Mohammed swipes the screen on his smartphone and zooms in on a street map showing a neighborhood in Aleppo.
"That's my house, that's where we lived," said the Syrian refugee in Germany, before his smile turns sad.
"This area belongs to the regime now." While fleeing with his family from the rockets and shells of Syria's brutal civil war, the modest home Mohammed built with his life savings on the outskirts of Aleppo was never far from his mind a tangible focus for the possibility of his eventual return.
But a new law allowing the Syrian government to seize homes for redevelopment has raised Mohammed's fears he'll never be able to realize that dream. In Europe, the move has caused concern that without the incentive of property to return to, many Syrians will decide to stay forever.

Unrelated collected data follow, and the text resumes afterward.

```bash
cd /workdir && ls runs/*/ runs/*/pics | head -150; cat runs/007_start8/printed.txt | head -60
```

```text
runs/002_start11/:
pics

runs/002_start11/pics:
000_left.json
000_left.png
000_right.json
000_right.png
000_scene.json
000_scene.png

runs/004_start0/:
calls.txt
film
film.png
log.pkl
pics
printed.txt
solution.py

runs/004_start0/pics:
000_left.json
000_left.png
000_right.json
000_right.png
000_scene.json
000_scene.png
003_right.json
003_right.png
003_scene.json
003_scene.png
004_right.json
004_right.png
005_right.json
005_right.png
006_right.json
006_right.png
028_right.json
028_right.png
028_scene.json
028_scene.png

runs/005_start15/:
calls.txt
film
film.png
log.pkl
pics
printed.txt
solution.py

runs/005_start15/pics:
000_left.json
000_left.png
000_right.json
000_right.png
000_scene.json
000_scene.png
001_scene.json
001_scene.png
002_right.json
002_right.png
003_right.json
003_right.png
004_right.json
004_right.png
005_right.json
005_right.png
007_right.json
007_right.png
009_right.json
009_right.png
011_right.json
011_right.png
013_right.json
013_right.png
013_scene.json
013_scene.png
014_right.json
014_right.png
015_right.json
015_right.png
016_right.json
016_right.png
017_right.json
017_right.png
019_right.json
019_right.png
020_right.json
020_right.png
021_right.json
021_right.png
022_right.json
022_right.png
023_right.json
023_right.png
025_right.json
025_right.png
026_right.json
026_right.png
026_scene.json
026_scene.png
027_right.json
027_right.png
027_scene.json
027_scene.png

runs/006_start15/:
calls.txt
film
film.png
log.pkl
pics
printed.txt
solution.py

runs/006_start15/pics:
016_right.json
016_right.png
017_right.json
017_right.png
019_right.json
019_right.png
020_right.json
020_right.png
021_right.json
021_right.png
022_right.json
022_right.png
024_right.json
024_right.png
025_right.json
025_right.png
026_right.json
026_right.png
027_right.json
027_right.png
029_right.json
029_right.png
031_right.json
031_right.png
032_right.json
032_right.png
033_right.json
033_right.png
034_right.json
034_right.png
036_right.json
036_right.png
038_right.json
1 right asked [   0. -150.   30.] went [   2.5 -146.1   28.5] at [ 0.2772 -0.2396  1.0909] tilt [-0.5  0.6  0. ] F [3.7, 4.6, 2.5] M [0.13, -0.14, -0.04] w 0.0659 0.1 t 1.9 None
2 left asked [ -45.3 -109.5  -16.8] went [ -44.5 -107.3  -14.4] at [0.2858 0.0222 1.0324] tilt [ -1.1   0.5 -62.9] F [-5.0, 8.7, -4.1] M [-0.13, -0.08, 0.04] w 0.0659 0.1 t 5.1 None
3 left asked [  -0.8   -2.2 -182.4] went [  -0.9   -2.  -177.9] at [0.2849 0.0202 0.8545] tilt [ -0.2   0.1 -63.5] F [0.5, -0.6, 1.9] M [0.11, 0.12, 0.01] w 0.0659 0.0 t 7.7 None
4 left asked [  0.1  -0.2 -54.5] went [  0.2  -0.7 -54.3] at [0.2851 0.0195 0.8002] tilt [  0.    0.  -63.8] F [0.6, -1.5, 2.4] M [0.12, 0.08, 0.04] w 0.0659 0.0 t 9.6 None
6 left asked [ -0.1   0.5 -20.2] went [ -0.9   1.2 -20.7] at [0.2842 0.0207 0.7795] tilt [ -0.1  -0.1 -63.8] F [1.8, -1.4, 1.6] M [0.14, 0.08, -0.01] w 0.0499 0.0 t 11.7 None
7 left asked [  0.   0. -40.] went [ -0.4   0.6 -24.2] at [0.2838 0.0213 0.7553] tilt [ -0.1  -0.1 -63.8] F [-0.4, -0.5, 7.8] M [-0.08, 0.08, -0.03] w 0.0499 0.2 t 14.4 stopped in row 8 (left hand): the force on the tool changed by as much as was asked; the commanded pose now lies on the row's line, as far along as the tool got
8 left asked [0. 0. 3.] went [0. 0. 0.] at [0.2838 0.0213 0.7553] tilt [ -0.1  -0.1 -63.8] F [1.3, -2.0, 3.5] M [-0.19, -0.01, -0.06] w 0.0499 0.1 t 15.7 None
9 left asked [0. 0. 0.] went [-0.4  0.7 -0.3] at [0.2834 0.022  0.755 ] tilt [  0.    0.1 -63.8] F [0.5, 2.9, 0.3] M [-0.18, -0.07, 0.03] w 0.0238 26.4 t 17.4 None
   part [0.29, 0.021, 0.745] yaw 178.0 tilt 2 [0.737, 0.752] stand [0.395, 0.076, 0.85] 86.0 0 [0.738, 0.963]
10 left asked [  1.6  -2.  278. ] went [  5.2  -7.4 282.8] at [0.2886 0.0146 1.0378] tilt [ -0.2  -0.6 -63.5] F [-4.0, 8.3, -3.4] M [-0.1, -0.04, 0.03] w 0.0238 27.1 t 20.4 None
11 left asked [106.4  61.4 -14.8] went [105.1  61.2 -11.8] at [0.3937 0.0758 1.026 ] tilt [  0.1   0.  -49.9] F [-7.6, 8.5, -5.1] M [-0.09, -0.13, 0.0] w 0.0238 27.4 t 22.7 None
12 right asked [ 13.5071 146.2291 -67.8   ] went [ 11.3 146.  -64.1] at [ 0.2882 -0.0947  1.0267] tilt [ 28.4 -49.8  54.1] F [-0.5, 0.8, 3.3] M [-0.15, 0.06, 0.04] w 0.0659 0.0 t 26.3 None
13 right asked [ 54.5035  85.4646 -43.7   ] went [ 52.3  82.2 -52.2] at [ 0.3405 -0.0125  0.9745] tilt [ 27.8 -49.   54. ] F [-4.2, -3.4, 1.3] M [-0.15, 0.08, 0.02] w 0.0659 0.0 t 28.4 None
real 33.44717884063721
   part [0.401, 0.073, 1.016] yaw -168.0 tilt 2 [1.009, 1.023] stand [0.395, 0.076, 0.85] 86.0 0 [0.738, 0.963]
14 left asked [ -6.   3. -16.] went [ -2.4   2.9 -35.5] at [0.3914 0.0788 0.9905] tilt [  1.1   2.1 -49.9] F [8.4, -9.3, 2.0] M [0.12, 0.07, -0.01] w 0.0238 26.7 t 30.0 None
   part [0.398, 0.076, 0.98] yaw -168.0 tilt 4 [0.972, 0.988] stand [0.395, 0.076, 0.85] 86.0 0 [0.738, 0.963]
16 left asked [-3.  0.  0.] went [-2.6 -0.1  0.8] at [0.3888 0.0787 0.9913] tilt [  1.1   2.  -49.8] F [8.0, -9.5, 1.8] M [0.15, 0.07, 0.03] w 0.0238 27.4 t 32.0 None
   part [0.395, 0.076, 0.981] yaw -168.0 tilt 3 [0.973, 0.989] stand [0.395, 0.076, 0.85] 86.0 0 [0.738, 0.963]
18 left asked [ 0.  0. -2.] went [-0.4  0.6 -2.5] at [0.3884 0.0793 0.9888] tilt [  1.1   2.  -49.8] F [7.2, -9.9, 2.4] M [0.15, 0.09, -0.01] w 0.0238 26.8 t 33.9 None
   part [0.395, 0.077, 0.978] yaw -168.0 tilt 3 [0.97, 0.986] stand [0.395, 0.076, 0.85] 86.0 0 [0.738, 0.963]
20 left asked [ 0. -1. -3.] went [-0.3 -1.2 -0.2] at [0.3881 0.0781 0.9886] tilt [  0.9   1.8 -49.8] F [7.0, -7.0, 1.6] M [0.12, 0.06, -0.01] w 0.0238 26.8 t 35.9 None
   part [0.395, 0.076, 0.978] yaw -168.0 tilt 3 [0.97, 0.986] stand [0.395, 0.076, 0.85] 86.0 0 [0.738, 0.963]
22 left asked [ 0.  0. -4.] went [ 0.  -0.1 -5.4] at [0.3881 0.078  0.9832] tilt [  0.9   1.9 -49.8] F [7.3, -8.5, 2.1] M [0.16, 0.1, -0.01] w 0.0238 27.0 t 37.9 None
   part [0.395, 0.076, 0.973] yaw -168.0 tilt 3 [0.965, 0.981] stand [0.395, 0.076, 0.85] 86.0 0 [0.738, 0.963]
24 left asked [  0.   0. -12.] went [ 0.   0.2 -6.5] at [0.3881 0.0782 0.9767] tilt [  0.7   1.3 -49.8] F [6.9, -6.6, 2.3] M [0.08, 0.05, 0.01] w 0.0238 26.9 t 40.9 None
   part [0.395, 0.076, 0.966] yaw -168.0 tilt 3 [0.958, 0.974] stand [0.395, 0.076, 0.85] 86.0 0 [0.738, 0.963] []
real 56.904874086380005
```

Some 800,000 Syrian refugees have streamed into Germany since the start of the 2011 civil war, according to government figures, and Germany has been counting on many to return home once the country is again safe.
The innocuously named Law No. 10, passed in April, empowers authorities to confiscate property without compensating the owners or giving them an opportunity to appeal.
The law has not yet gone into effect, but Chancellor Angela Merkel swiftly brought it up with Russian President Vladimir Putin during a meeting in May, urging him to use Moscow's influence with Syrian President Bashar Al-Assad to change it.
"This is bad news for all of those who want to return to Syria one day," Merkel told reporters after meeting Putin. "It would be a big barrier to return and it must be prevented."
The issue reached the UN Security Council in August, when Syria's ambassador to the UN, Bashar Jaafari, broke from his planned speech to assure members his government had provided a detailed explanation of the purpose and goals of Law No 10 that he said "clearly refutes all the doubts and fallacious claims."